Researchers at NYU School of Medicine in the US have found that an AI program can analyse images of patients’ lung tumours and accurately specify cancer types and identify altered genes driving abnormal cell growth.

This is significant because it demonstrates that by using an AI approach to diagnosing the type of cancer patients will be able to start targeted cancer therapies sooner.

In a study published online in Nature Medicine, the team of researchers trained a deep convolutional neural network, Google’s Inception v3, to analyse slide images obtained from The Cancer Genome Atlas, a database of confirmed cancer diagnosis images. This enabled the researchers to measure how well their machine learning program could be trained to accurately and automatically classify normal versus diseased tissue.

From the study the researchers found that the AI program could distinguish with 97% accuracy between adenocarcinoma and squamous cell carcinoma, two lung cancer types that even experienced pathologists struggle to parse without confirmatory tests.
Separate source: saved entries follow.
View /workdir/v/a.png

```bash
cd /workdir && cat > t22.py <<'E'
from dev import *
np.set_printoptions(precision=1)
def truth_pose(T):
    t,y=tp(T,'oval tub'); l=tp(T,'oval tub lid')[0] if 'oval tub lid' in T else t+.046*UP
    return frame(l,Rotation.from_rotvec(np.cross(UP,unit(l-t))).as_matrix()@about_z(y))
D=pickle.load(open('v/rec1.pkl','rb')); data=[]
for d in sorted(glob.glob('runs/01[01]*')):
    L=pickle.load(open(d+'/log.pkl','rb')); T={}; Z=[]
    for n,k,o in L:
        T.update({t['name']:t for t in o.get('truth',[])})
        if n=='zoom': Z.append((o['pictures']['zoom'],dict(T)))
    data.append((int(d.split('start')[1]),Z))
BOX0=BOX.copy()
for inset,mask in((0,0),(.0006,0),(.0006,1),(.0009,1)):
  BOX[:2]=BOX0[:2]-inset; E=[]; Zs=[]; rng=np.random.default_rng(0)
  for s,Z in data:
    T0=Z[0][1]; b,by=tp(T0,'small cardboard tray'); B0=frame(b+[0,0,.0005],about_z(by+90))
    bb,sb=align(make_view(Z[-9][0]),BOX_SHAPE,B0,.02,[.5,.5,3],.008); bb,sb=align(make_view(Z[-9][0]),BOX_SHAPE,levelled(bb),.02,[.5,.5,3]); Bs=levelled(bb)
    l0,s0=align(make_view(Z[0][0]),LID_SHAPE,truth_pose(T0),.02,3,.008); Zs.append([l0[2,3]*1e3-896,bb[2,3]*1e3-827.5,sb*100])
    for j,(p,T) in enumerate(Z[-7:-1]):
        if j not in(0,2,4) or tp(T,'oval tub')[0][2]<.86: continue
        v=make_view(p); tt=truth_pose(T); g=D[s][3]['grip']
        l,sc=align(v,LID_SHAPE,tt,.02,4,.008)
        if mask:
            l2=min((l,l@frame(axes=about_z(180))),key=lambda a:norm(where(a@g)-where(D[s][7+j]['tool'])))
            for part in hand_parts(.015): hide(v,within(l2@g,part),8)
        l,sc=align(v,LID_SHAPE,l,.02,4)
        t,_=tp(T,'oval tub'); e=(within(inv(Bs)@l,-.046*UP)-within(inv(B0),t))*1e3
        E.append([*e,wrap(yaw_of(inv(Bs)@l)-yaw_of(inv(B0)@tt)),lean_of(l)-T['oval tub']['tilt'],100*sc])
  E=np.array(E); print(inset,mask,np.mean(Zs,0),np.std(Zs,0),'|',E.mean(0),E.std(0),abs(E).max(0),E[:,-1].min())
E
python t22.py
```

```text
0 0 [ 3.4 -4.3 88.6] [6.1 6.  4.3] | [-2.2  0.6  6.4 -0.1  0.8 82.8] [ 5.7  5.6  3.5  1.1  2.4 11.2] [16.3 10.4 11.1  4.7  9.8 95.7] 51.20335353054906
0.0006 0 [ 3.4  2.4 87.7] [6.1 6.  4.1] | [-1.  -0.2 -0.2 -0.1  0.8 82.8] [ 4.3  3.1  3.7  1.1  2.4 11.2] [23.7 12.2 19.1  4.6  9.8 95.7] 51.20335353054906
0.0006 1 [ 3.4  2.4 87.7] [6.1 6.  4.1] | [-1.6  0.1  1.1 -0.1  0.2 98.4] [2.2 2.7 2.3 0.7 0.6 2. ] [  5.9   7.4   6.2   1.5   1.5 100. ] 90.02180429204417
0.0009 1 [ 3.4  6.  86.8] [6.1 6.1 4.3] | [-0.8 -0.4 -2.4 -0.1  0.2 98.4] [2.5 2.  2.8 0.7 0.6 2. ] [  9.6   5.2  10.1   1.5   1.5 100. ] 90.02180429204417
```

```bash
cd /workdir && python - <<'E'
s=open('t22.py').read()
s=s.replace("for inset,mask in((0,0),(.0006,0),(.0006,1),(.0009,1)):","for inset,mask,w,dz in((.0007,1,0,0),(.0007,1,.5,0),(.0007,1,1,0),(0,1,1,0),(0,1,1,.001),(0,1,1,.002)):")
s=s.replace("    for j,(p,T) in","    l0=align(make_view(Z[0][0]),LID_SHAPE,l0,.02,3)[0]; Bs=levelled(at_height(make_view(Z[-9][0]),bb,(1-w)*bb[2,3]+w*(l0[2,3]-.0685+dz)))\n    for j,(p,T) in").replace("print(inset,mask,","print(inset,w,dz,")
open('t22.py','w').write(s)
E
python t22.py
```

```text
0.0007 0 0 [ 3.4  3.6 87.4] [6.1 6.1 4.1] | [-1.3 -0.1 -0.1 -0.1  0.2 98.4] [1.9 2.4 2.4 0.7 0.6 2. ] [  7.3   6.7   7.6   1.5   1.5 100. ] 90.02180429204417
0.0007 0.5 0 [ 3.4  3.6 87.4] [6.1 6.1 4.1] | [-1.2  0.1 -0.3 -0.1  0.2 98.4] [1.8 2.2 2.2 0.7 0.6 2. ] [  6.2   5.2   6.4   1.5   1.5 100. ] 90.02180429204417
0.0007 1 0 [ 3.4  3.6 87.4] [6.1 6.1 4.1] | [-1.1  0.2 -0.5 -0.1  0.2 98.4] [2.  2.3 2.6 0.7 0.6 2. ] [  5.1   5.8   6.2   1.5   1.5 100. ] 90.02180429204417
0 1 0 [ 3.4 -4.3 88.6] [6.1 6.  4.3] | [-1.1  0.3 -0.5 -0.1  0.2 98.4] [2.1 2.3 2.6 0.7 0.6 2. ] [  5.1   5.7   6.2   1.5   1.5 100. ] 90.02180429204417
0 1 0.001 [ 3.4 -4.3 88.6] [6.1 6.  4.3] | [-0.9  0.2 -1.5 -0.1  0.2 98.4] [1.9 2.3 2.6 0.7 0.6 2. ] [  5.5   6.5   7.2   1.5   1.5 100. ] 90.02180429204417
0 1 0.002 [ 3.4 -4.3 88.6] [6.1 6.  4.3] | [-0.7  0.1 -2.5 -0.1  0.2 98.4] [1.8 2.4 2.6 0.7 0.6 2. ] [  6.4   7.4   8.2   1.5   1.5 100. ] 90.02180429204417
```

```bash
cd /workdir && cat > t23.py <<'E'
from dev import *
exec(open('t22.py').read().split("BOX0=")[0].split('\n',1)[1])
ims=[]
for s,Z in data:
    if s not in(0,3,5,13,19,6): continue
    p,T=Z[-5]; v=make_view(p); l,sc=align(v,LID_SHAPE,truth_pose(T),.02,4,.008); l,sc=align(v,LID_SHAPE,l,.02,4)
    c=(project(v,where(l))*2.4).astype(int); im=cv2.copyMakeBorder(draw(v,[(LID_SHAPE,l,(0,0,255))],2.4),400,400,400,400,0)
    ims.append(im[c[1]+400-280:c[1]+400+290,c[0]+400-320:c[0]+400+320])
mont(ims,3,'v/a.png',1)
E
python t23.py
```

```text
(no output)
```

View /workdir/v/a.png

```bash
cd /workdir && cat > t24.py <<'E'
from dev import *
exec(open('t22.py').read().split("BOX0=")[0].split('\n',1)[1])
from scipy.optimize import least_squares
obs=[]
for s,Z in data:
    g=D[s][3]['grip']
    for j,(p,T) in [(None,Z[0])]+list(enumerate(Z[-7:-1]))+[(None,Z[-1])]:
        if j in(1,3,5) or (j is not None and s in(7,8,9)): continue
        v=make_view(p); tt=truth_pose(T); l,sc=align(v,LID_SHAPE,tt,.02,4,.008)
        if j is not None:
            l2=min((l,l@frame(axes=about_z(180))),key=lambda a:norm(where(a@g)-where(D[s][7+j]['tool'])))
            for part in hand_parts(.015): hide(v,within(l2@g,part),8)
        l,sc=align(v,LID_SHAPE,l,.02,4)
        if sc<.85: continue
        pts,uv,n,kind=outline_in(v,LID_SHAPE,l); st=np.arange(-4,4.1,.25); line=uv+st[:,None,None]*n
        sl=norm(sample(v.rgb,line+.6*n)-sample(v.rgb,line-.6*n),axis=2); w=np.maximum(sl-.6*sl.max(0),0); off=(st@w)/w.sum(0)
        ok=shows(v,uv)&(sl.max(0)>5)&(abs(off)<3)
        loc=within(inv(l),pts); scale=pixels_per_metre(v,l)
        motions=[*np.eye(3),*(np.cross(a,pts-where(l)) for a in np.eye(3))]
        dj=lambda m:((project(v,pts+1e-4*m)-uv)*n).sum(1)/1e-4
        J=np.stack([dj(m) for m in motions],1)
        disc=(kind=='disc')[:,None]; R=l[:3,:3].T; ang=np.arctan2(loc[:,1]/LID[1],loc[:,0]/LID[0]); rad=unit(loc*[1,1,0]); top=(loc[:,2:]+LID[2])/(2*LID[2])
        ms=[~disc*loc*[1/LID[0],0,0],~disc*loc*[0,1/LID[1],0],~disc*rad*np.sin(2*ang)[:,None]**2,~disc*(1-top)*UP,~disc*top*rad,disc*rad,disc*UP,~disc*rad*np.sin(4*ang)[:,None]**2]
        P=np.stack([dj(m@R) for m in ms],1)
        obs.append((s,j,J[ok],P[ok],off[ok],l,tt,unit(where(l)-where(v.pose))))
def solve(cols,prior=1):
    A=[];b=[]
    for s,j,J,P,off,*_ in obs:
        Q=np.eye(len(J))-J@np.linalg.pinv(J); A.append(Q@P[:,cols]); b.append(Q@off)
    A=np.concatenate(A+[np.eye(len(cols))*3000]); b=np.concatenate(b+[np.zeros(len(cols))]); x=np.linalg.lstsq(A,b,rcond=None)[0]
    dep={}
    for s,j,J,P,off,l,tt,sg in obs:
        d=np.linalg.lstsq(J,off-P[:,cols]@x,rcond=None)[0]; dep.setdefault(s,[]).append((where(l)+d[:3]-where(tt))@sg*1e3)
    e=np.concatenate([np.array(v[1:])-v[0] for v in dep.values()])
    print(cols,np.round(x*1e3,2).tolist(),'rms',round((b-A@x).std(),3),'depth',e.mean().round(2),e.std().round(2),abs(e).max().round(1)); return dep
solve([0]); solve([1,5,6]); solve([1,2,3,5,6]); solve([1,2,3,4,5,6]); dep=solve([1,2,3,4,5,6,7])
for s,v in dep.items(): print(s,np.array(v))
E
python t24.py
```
From analysing the images, the AI program was also able to determine if abnormal versions of six genes linked to lung cancer – including EGFR, KRAS and TP53 – were present in cells, with an accuracy that ranged from 73 to 86% depending on the gene. As the researchers explained in the study, these genetic mutations often cause the abnormal growth seen in cancer, but can also change a cell’s shape and interactions with its surroundings, providing visual clues for automated analysis.

For targeted therapies to be successful, it’s important to determine which genes are changed in each tumour. However, current genetic tests being used to confirm the presence of mutations can take weeks to return results.

“Delaying the start of cancer treatment is never good,” said senior study author and Associate Professor in the Department of Pathology at NYU School of Medicine and NYU Langone Health’s Perlmutter Cancer Center, Aristotelis Tsirigos, PhD.

“Our study provides strong evidence that an AI approach will be able to instantly determine cancer subtype and mutational profile to get patients started on targeted therapies sooner,” continued Tsirigos.

The study also found that about half of the small percentage of tumour images misclassified by the study AI program was also misclassified by the pathologists, demonstrating the difficulty in distinguishing between the two lung cancer types. Meanwhile, 45 out of 54 of the images misclassified by at least one of the pathologists in the study were assigned to the correct cancer type by the program, suggesting that AI could offer a useful second opinion.

“In our study, we were excited to improve on pathologist-level accuracies, and to show that AI can discover previously unknown patterns in the visible features of cancer cells and the tissues around them,” said co-corresponding author of the study and Assistant Professor in the departments of Radiology and Population Health, Narges Razavian, PhD.

“The synergy between data and computational power is creating unprecedented opportunities to improve both the practice and the science of medicine,” continued Razavian.

The research team plan to continue training their AI program with data until it can determine which genes are mutated in a given cancer with more than 90% accuracy. Following this they will seek US government approval to use the technology clinically.